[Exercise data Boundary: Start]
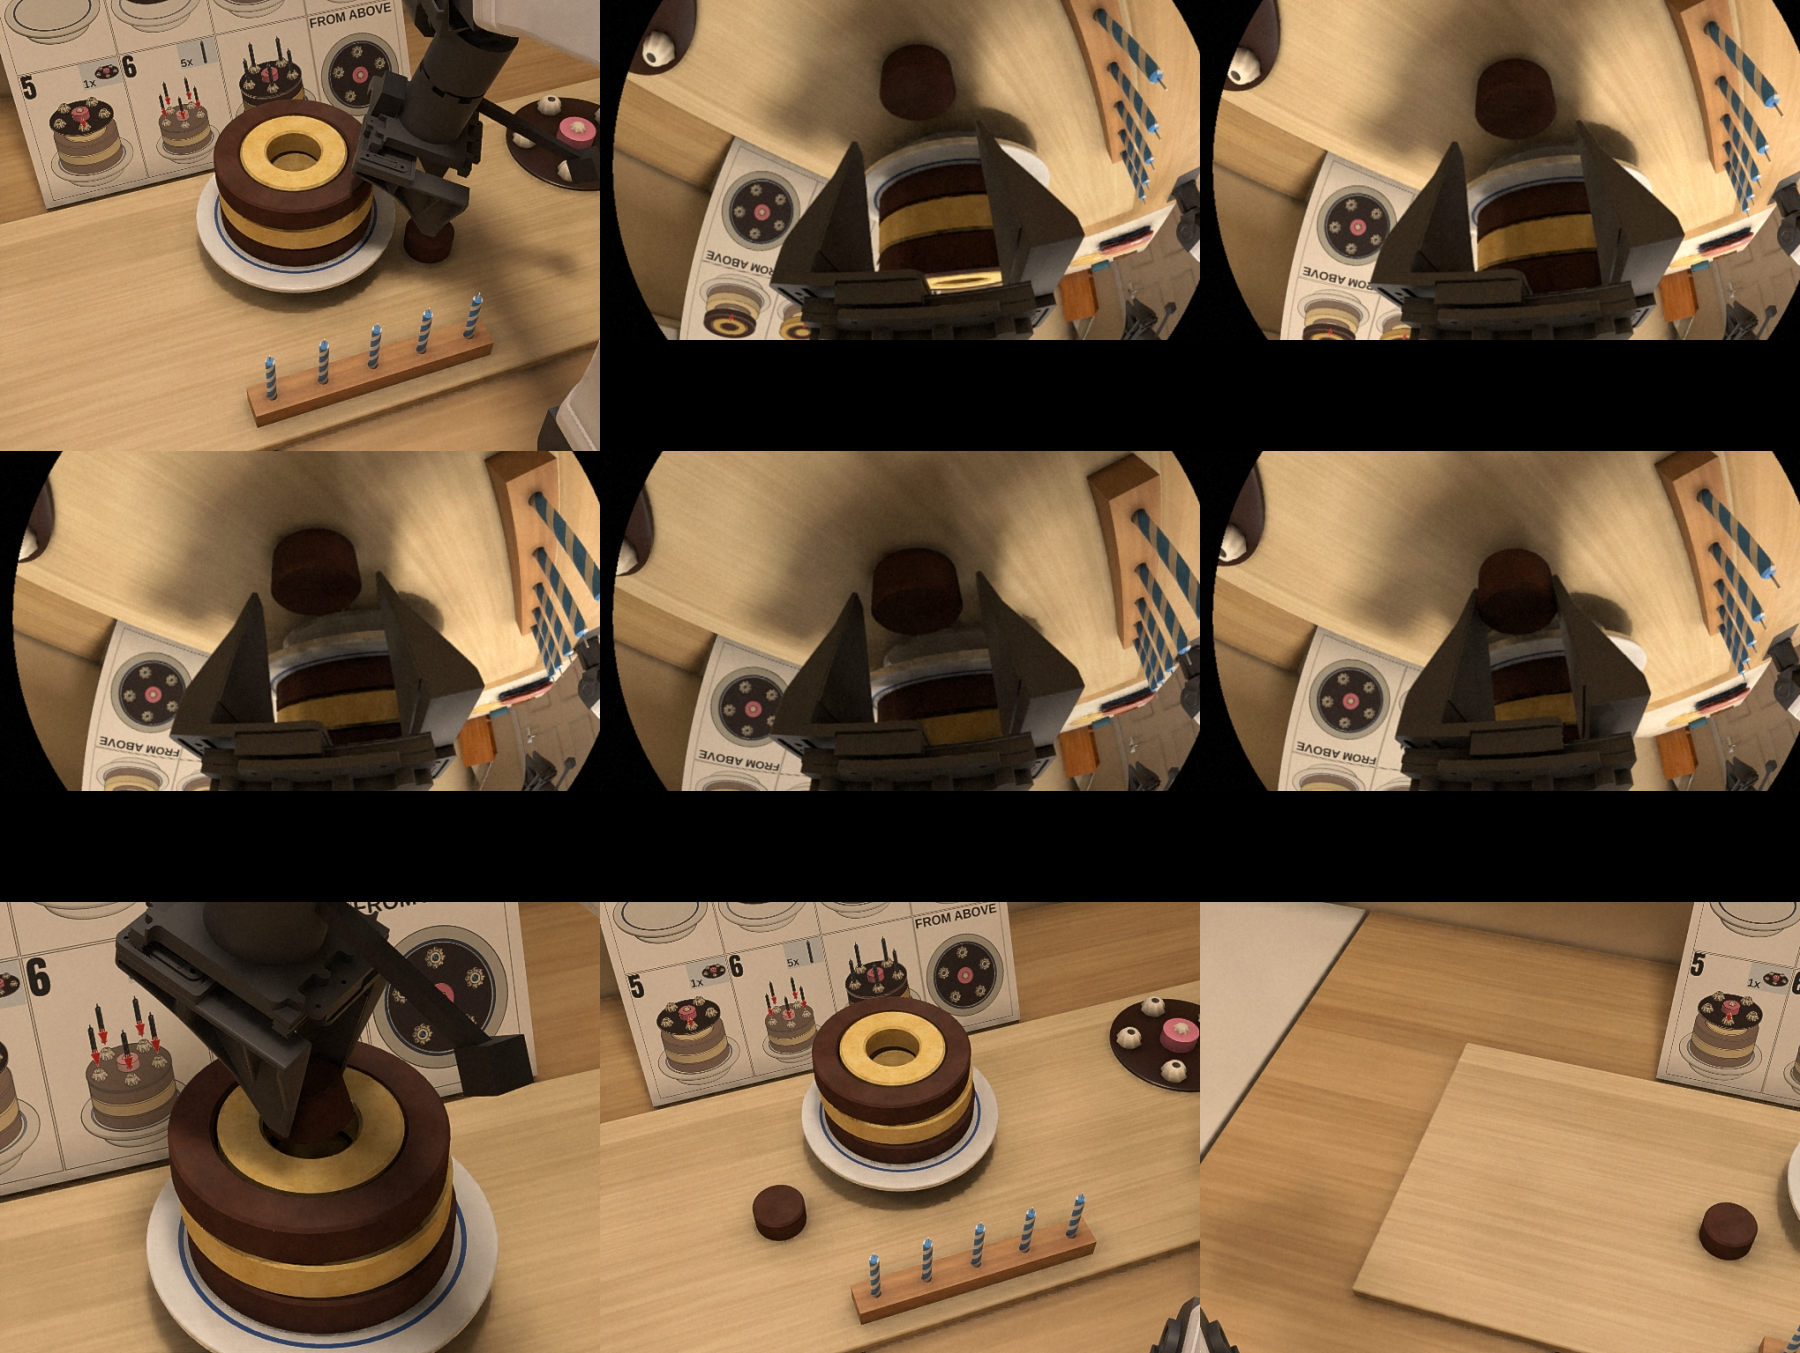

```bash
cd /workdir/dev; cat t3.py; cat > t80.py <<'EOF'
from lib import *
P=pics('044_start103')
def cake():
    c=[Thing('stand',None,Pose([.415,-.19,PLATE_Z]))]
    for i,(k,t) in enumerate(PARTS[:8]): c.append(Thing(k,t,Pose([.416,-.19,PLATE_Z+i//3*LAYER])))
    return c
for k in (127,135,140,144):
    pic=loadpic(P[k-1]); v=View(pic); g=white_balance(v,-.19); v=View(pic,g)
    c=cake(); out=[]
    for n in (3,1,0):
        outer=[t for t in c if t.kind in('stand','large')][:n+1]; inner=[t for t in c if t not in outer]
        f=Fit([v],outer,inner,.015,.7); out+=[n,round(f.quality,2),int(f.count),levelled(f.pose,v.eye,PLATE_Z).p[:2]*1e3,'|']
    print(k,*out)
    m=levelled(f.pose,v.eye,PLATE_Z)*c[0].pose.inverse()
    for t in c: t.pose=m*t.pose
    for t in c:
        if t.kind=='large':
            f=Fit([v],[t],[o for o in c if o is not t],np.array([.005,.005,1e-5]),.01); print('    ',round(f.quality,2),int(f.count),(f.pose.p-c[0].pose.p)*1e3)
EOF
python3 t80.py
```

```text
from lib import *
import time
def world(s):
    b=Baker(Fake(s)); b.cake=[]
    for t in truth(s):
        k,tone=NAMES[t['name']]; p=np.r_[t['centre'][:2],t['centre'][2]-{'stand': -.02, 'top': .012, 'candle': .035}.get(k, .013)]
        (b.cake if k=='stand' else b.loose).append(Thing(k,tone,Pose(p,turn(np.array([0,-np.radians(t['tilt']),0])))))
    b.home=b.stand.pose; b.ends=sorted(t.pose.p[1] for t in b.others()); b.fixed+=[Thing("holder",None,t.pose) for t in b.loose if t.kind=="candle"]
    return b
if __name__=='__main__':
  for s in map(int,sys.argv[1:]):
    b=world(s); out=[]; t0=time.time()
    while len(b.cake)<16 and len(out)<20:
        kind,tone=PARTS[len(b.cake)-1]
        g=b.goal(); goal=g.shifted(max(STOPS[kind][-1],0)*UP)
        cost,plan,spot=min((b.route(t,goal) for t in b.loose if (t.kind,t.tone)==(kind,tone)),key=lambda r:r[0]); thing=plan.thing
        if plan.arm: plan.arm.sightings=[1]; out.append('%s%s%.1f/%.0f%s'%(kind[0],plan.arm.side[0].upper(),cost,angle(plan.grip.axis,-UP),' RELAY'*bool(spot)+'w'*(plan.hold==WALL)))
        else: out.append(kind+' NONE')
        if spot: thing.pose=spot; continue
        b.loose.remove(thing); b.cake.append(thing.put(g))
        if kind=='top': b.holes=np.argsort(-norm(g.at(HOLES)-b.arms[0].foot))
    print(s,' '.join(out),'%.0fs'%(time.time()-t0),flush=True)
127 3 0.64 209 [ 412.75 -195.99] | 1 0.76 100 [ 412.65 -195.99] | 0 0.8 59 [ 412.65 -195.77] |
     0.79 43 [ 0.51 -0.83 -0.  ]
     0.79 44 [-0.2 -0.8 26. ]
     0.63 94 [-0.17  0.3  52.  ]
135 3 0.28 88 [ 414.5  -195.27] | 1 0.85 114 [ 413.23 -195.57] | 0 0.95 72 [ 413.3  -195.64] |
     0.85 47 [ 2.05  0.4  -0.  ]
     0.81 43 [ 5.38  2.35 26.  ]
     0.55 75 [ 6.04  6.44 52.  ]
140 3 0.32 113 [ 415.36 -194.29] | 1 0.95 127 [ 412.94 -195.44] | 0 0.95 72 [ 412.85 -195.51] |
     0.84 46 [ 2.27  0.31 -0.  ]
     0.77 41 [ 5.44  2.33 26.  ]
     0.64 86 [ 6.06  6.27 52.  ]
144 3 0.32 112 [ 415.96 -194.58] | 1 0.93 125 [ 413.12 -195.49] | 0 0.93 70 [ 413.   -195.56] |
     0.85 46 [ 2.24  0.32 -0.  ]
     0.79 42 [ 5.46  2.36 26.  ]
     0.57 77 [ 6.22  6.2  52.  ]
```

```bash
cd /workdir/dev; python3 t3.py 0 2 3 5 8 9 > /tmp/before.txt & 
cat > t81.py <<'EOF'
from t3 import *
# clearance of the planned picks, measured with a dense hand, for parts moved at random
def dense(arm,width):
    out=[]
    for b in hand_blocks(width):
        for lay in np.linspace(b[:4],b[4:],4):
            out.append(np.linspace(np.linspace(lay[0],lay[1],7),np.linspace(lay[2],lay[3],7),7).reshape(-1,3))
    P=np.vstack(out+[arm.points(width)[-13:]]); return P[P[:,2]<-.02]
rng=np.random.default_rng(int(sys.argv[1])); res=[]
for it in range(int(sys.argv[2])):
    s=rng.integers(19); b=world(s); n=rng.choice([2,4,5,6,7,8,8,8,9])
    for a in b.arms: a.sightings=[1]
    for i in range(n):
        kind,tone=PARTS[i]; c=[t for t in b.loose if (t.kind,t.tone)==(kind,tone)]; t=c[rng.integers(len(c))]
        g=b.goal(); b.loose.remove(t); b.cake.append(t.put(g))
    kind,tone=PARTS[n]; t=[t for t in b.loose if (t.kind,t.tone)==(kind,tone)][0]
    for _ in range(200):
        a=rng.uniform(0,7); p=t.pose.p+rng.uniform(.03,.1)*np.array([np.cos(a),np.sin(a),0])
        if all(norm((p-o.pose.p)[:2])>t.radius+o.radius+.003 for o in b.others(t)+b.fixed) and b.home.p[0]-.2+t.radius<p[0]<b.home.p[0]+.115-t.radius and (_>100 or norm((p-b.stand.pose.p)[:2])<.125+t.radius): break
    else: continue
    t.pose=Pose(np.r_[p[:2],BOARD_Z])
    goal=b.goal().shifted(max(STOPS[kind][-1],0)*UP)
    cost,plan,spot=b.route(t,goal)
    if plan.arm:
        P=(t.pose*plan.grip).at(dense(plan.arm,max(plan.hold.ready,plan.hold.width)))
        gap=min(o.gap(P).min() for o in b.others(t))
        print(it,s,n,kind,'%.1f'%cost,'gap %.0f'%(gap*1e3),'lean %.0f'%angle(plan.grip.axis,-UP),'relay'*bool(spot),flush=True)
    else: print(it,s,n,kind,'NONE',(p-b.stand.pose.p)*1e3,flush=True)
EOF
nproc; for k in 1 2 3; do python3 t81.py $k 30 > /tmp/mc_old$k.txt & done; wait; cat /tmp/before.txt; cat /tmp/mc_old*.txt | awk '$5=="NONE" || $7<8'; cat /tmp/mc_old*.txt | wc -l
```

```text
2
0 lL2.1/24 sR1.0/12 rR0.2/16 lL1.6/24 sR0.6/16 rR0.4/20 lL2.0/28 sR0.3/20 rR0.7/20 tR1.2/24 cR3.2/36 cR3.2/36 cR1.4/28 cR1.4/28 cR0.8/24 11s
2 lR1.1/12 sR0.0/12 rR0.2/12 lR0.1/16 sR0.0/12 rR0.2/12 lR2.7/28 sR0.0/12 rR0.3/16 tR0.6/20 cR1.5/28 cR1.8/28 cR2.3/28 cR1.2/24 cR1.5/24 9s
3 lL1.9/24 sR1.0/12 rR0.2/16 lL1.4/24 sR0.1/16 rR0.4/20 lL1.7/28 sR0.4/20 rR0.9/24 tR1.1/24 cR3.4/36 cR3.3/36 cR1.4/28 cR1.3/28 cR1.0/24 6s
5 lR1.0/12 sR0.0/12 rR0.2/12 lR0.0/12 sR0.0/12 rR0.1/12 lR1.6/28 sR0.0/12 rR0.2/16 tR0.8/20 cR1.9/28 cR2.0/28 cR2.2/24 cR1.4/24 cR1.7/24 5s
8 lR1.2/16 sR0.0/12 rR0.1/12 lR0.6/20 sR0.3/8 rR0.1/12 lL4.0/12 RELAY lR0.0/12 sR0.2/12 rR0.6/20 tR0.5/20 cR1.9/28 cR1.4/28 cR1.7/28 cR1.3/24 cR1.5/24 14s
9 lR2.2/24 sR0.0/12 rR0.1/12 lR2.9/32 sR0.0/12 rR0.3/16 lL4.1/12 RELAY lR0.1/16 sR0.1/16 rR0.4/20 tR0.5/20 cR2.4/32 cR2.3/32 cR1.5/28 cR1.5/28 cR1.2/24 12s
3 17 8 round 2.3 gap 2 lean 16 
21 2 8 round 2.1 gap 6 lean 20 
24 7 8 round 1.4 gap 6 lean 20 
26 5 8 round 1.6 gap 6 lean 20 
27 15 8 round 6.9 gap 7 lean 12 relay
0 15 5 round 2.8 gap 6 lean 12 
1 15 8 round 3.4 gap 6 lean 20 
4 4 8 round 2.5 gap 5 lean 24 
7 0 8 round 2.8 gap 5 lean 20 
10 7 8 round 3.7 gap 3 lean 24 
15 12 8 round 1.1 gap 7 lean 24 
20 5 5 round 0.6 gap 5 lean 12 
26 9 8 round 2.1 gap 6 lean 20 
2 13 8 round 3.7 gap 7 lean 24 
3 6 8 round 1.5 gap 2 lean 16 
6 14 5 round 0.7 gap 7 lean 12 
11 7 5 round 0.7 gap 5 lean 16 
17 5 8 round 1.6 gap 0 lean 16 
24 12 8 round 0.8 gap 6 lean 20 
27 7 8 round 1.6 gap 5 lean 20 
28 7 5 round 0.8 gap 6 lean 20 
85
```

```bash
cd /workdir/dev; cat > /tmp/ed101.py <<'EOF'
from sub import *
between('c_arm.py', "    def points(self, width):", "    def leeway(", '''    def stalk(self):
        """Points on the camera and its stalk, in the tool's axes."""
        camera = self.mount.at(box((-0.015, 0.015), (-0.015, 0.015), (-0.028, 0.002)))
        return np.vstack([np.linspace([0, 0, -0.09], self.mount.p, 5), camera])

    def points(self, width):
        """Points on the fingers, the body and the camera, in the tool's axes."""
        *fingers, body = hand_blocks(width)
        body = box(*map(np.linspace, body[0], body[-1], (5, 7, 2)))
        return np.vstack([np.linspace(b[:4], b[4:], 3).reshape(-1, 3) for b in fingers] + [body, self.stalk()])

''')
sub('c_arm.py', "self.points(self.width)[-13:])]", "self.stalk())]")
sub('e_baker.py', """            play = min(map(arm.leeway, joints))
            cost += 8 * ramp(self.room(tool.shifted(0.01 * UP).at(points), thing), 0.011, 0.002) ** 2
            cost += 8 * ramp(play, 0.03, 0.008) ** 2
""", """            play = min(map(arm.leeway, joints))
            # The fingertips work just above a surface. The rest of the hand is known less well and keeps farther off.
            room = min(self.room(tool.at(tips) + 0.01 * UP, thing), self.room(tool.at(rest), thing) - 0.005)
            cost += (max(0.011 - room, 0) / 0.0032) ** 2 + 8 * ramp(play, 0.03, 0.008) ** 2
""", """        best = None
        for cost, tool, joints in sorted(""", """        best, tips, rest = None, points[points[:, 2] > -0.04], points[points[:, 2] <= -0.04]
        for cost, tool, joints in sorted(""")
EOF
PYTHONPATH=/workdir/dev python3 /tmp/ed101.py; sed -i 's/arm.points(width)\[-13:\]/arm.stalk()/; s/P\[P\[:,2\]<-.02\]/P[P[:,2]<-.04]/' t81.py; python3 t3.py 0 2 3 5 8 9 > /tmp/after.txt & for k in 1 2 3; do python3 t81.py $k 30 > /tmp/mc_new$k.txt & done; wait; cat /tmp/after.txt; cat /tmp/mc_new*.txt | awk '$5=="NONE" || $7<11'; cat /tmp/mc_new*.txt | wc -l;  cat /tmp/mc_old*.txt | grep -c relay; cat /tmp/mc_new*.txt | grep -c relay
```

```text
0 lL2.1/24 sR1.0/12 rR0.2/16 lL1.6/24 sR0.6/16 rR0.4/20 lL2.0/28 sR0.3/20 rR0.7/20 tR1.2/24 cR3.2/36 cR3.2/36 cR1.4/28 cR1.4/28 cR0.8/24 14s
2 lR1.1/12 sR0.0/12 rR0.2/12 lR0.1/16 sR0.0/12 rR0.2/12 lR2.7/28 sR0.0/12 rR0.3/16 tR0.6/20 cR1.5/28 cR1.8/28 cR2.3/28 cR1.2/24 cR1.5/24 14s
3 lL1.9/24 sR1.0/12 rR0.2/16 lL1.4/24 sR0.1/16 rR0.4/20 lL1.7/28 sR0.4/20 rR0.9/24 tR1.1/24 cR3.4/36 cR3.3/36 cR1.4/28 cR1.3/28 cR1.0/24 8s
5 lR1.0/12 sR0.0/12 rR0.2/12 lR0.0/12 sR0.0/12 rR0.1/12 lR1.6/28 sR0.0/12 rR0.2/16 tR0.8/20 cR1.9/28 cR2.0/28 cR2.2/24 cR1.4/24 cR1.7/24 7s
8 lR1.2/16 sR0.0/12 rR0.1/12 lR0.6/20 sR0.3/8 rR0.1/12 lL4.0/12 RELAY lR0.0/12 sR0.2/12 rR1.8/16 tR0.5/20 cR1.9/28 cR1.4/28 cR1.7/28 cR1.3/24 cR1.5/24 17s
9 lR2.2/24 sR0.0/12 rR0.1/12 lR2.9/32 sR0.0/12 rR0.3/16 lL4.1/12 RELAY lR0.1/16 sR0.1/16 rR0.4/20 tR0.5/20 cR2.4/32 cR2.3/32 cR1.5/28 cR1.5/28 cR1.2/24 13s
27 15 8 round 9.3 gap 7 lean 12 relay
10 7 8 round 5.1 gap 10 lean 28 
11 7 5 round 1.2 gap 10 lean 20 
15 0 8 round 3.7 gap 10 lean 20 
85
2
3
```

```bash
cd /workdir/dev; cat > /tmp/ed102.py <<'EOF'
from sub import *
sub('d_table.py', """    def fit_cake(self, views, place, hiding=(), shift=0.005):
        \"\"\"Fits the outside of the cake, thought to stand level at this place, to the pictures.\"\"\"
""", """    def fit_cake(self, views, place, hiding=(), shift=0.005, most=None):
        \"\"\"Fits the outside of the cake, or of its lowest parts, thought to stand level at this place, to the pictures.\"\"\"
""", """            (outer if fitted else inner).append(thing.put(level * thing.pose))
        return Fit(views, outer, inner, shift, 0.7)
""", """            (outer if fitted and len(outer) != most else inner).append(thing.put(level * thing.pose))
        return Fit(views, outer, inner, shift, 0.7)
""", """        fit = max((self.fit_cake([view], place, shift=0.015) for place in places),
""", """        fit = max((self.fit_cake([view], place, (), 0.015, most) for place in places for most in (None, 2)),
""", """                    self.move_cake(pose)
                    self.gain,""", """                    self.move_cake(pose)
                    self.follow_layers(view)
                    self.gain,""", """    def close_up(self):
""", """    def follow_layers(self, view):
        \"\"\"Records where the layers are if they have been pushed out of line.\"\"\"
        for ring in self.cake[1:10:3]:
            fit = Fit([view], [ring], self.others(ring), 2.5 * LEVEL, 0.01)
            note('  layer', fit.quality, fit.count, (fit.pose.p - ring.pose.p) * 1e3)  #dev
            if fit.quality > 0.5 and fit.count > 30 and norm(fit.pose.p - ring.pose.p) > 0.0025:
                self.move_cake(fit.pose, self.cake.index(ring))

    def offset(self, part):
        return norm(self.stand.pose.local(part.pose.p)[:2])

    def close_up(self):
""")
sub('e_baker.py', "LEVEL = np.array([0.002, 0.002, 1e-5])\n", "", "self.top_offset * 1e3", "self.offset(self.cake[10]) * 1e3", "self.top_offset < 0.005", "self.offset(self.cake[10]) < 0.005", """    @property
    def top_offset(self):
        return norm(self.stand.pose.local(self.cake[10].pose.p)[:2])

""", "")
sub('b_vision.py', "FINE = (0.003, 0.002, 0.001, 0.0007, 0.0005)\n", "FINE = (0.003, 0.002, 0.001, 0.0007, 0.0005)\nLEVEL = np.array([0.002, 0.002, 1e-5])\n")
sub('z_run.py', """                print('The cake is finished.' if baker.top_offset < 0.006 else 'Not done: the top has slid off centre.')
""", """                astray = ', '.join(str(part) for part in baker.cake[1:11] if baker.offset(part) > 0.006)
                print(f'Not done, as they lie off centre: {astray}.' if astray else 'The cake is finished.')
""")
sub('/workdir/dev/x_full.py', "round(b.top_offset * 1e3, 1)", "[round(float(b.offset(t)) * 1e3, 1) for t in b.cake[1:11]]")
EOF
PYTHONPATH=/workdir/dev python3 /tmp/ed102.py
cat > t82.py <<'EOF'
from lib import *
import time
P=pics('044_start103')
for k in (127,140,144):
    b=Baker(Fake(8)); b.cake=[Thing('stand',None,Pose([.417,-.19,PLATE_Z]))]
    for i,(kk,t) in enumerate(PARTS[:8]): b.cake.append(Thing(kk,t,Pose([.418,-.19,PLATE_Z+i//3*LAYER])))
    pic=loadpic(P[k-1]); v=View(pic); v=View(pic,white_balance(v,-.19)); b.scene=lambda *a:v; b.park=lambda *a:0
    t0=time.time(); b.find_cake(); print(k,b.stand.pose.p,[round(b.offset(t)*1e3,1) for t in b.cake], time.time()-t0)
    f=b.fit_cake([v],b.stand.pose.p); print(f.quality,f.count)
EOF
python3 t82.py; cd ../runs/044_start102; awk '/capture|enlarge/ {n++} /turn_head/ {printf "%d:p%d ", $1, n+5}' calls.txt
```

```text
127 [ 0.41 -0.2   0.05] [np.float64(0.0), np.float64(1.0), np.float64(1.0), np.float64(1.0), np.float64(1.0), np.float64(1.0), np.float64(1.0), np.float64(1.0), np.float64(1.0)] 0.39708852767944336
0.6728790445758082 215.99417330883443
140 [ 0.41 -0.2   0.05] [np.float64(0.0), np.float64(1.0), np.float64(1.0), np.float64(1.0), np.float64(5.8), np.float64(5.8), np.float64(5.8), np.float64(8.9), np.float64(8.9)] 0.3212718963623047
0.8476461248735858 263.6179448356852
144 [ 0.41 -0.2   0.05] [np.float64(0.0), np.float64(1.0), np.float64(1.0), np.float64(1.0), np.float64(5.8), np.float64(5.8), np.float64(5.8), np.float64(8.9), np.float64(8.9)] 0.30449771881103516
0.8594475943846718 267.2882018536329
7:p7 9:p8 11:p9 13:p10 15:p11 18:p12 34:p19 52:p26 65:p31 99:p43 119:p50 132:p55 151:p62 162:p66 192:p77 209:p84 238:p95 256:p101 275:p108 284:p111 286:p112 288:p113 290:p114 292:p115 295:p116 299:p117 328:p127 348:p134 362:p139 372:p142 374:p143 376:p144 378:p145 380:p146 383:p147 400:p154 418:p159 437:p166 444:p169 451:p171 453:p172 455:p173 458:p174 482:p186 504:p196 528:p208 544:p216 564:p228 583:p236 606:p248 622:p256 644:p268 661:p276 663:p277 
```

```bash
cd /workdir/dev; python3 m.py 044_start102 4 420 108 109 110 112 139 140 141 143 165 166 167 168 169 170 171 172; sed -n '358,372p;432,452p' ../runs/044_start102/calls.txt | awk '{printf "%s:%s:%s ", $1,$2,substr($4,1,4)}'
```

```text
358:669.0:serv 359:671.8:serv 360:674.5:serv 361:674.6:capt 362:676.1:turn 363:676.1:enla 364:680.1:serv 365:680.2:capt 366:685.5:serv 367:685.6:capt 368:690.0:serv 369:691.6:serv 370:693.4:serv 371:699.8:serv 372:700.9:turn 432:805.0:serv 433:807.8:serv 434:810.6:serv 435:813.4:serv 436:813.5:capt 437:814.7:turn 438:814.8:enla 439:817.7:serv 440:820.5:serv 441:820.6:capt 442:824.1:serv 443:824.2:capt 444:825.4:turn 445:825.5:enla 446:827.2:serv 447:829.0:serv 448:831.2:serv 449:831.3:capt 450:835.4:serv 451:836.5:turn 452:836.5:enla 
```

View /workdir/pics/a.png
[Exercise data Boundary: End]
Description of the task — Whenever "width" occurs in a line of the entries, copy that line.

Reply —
def dense(arm,width):
    for b in hand_blocks(width):
    P=np.vstack(out+[arm.points(width)[-13:]]); return P[P[:,2]<-.02]
        P=(t.pose*plan.grip).at(dense(plan.arm,max(plan.hold.ready,plan.hold.width)))
between('c_arm.py', "    def points(self, width):", "    def leeway(", '''    def stalk(self):
    def points(self, width):
        *fingers, body = hand_blocks(width)
sub('c_arm.py', "self.points(self.width)[-13:])]", "self.stalk())]")
PYTHONPATH=/workdir/dev python3 /tmp/ed101.py; sed -i 's/arm.points(width)\[-13:\]/arm.stalk()/; s/P\[P\[:,2\]<-.02\]/P[P[:,2]<-.04]/' t81.py; python3 t3.py 0 2 3 5 8 9 > /tmp/after.txt & for k in 1 2 3; do python3 t81.py $k 30 > /tmp/mc_new$k.txt & done; wait; cat /tmp/after.txt; cat /tmp/mc_new*.txt | awk '$5=="NONE" || $7<11'; cat /tmp/mc_new*.txt | wc -l;  cat /tmp/mc_old*.txt | grep -c relay; cat /tmp/mc_new*.txt | grep -c relay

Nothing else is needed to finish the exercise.